La traducción suele determinar el tono de una novela. Sucede con El paseo , del autor suizo Robert Walser, en la edición de Siruela traducida del alemán por Carlos Fortea. Pudiendo haber traducido la frase inicial “Ich teile mit...” por la fórmula “Comunico que...”, el traductor optó por una expresión más categórica: “Declaro que una hermosa mañana (sigue el texto), ya no sé exactamente a qué hora, como me vino en gana dar un paseo, me planté el sombrero en la cabeza, abandoné el cuarto de los escritos o de los espíritus y bajé la escalera para salir a buen paso a la calle.”

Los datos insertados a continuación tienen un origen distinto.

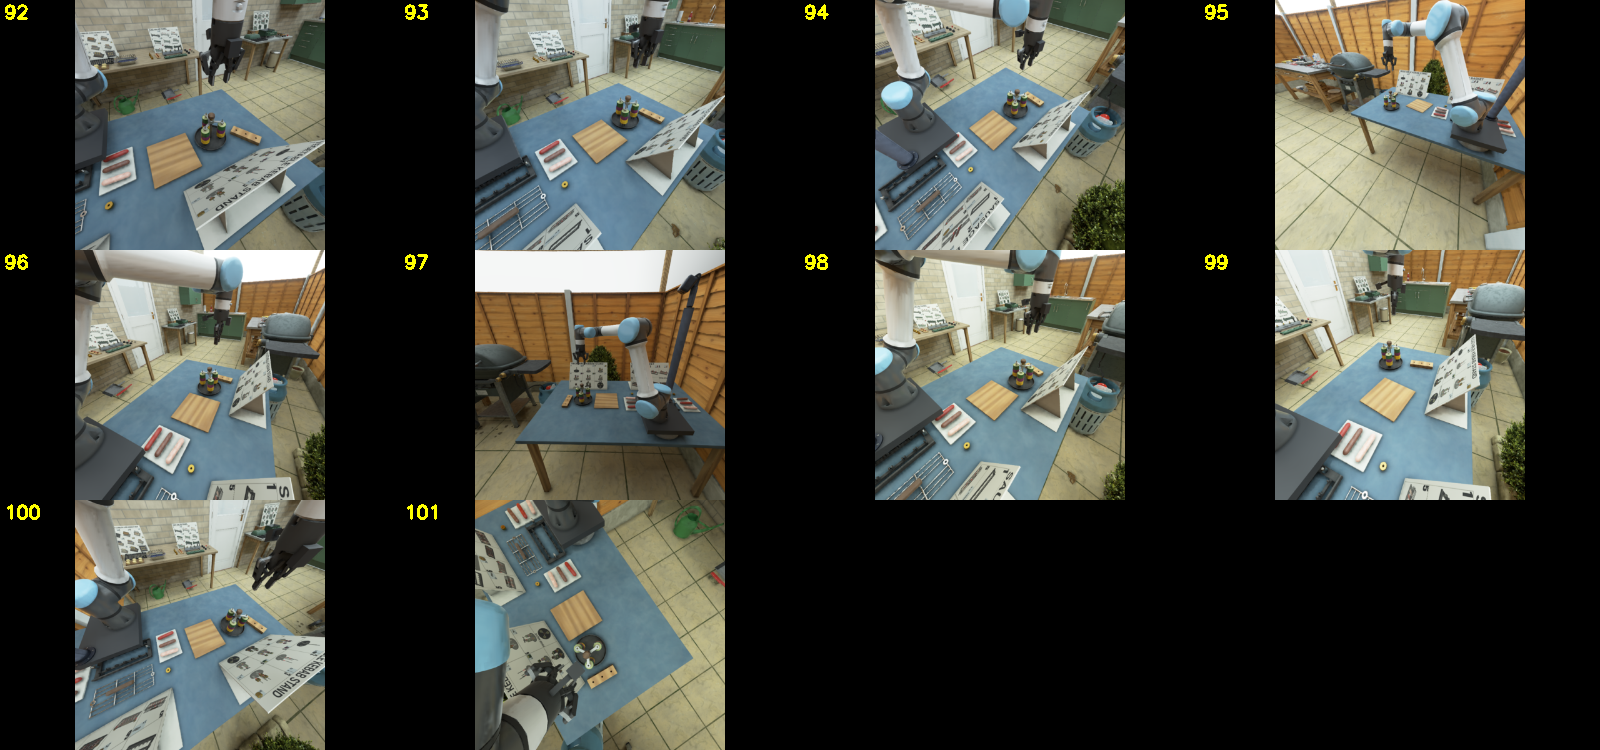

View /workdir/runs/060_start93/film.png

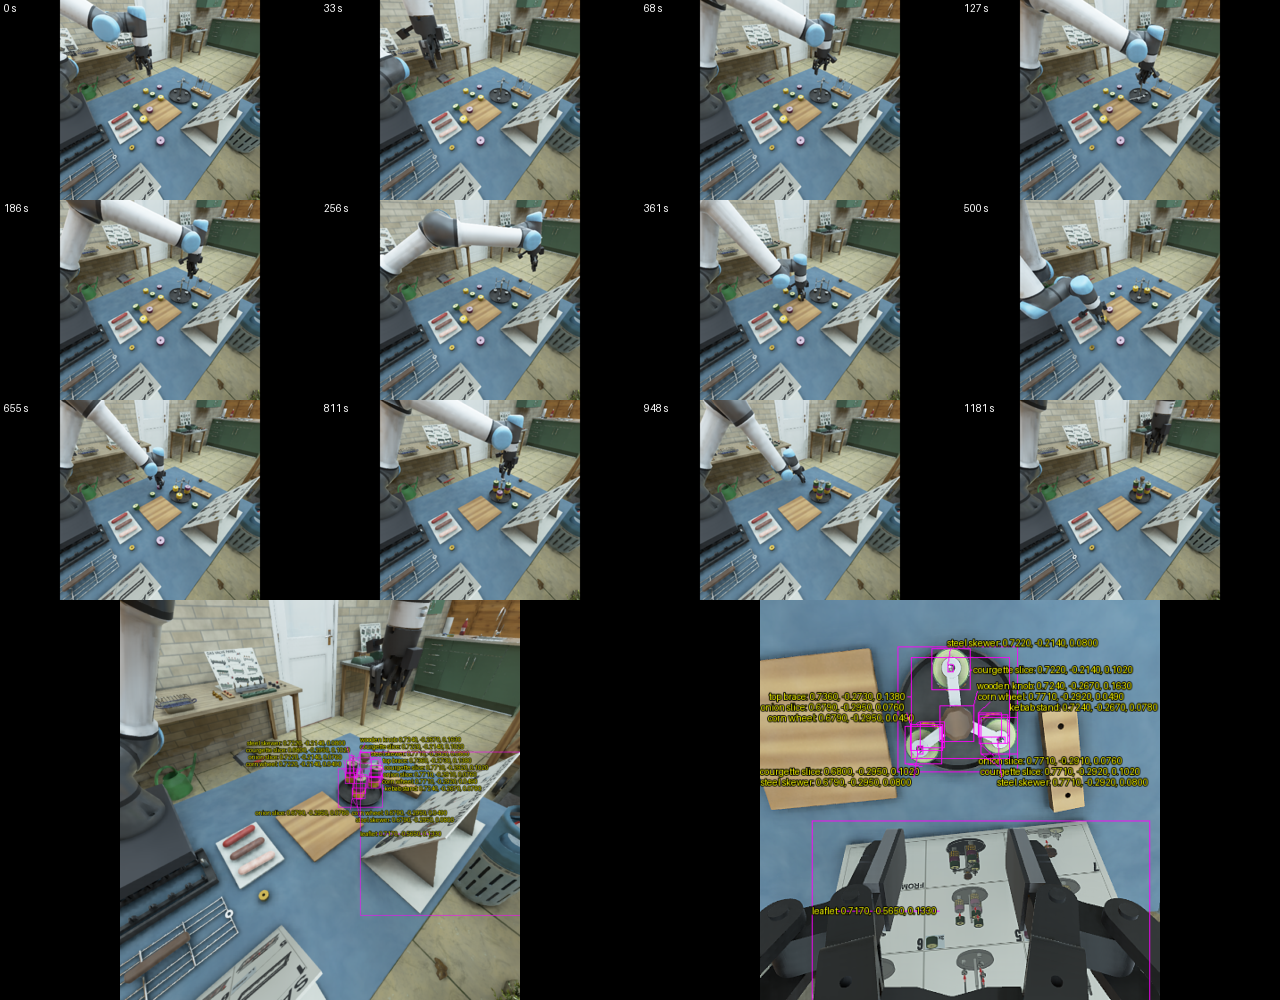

Toda traducción tiene su música y su sentido, como la que hizo Teresa Vinardell Puig para la versión catalana ( La passejada ) publicada en su día por la editorial Flâneur: “ Faig saber que , a mig matí...”
Pero si nos vamos a referir a los célebres paseos barceloneses de Lluís Permanyer, fallecido el jueves a los 86 años, sin duda resulta más adecuado basar este artículo en la opción más firme y menos funcionarial de Carlos Fortea: “Declaro que una hermosa mañana, como me vino en gana dar un paseo...” El hecho es que, sin caer en la arrogancia, el cronista oficioso de Barcelona se fue revistiendo a lo largo de su carrera de una autoridad que le permitía más afirmar ( declaro ) que comunicar ( se hace saber que ).
Como el protagonista de Walser, Permanyer se revistió de autoridad gracias al paseo
Una amiga me regaló la novelita de Walser cuando ya trabajaba en La Vanguardia y conocía las célebres caminatas diarias de Permanyer por el hermoso Eixample, así que, en el inconsciente, siempre asocié aquel primer párrafo prodigioso del suizo con la imagen de mi compañero de redacción cruzando con determinación el umbral de su domicilio en la calle Casp, declarando, como quien no quiere la cosa, su buena disposición a afrontar un nuevo día.
Diría incluso que, delgado y de melena generosa, evocaba al también octogenario Mick Jagger cuando se desplazaba por las aceras barcelonesas con el mismo andar resuelto que el cantante gasta aún en los escenarios.
Sin duda, parte de esa autoridad que se ganó a pulso Permanyer se debía a su hábito de caminar con la cabeza elevada. Porque el periodista era de las pocas personas que aún cruzaban la ciudad sin mirar el teléfono móvil (no consta que tuviera ninguno). Esta actitud, casi revolucionaria en los tiempos que corren, le permitía recopilar mentalmente datos que luego procesaba en sus artículos.
Mirar a lo que ya nadie mira, como las remontas que afean la arquitectura original, los esgrafiados mal preservados, la degradación del patrimonio o los cambios en el paisaje humano, le daba una clara ventaja.
Lluís Permanyer cruza la calle Pelai junto a Joan de Sagarra, en 1996
De alguna manera, y de forma cada vez más evidente, el hecho de vivir la vida a través de pantallas nos acaba encapsulando en reservas tribales que nos alejan cada vez más de la compleja e inclasificable realidad. Por mucha resistencia que se oponga, el algoritmo acaba construyendo alrededor del individuo un muro que lo separa de las personas que no piensan como él. Intramuros, los mensajes que resuenan son los que ese individuo desea en el fondo escuchar.
Por ello resulta hoy tan subversivo esforzarse para realizar una observación honesta, crítica y documentada del mundo real: caminar por rutas no trilladas y, sobre todo, mirar por uno mismo, antes de que le digan a uno qué debe mirar.
En este escenario, podríamos cuestionarnos si es más progresista ser peatón ejerciendo esa mirada curiosa a lo Permanyer que ir en coche (pendiente del tráfico), metro o autobús (enchufado al móvil) La pregunta puede parecernos hoy muy naif, pero como más prisioneros seamos de nuestro yo algorítmico, más urgente será recuperar la mirada limpia del paseante y constatar que el mundo es más diverso, complejo e inaprensible que el que nos muestra nuestro influencer de cabecera.
El artículo
Elogio del orden no impuesto
Uno de los artículos más singulares publicados en vida (dejó 11 más escritos) por Lluís Permanyer fue el titulado Los barceloneses paseaban con un orden no impuesto, aparecido en La Vanguardia el pasado agosto. El cronista elogiaba en él el civismo espontáneo de nuestros antepasados del siglo XIX que, ante la estrechez del espacio público –en concreto, de la calle Ferran– optaban, sin que nadie se lo ordenara, por caminar en perfectas y democráticas filas.